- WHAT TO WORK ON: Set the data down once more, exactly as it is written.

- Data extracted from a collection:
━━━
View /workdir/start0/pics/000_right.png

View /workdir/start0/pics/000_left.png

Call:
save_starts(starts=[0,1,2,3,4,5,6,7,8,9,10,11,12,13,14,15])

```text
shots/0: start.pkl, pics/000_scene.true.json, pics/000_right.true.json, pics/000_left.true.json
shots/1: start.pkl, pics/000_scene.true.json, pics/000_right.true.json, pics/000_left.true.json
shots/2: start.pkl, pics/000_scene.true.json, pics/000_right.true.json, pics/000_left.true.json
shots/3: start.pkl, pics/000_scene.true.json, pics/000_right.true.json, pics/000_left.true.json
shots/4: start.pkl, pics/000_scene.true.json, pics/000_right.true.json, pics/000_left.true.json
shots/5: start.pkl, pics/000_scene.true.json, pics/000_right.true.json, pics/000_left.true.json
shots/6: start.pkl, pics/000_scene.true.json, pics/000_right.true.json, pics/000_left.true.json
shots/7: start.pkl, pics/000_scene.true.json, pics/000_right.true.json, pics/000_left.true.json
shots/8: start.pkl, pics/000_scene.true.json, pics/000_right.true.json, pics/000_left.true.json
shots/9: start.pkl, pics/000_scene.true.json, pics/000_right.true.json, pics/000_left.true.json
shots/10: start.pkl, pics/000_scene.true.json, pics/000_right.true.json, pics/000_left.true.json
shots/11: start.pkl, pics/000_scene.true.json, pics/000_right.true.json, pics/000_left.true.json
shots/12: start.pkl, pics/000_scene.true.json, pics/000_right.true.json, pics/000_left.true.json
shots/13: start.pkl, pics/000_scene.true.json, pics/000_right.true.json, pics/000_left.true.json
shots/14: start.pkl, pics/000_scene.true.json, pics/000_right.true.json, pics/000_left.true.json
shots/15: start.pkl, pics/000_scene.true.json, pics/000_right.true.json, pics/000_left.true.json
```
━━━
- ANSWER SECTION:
View /workdir/start0/pics/000_right.png

View /workdir/start0/pics/000_left.png

Call:
save_starts(starts=[0,1,2,3,4,5,6,7,8,9,10,11,12,13,14,15])

```text
shots/0: start.pkl, pics/000_scene.true.json, pics/000_right.true.json, pics/000_left.true.json
shots/1: start.pkl, pics/000_scene.true.json, pics/000_right.true.json, pics/000_left.true.json
shots/2: start.pkl, pics/000_scene.true.json, pics/000_right.true.json, pics/000_left.true.json
shots/3: start.pkl, pics/000_scene.true.json, pics/000_right.true.json, pics/000_left.true.json
shots/4: start.pkl, pics/000_scene.true.json, pics/000_right.true.json, pics/000_left.true.json
shots/5: start.pkl, pics/000_scene.true.json, pics/000_right.true.json, pics/000_left.true.json
shots/6: start.pkl, pics/000_scene.true.json, pics/000_right.true.json, pics/000_left.true.json
shots/7: start.pkl, pics/000_scene.true.json, pics/000_right.true.json, pics/000_left.true.json
shots/8: start.pkl, pics/000_scene.true.json, pics/000_right.true.json, pics/000_left.true.json
shots/9: start.pkl, pics/000_scene.true.json, pics/000_right.true.json, pics/000_left.true.json
shots/10: start.pkl, pics/000_scene.true.json, pics/000_right.true.json, pics/000_left.true.json
shots/11: start.pkl, pics/000_scene.true.json, pics/000_right.true.json, pics/000_left.true.json
shots/12: start.pkl, pics/000_scene.true.json, pics/000_right.true.json, pics/000_left.true.json
shots/13: start.pkl, pics/000_scene.true.json, pics/000_right.true.json, pics/000_left.true.json
shots/14: start.pkl, pics/000_scene.true.json, pics/000_right.true.json, pics/000_left.true.json
shots/15: start.pkl, pics/000_scene.true.json, pics/000_right.true.json, pics/000_left.true.json
```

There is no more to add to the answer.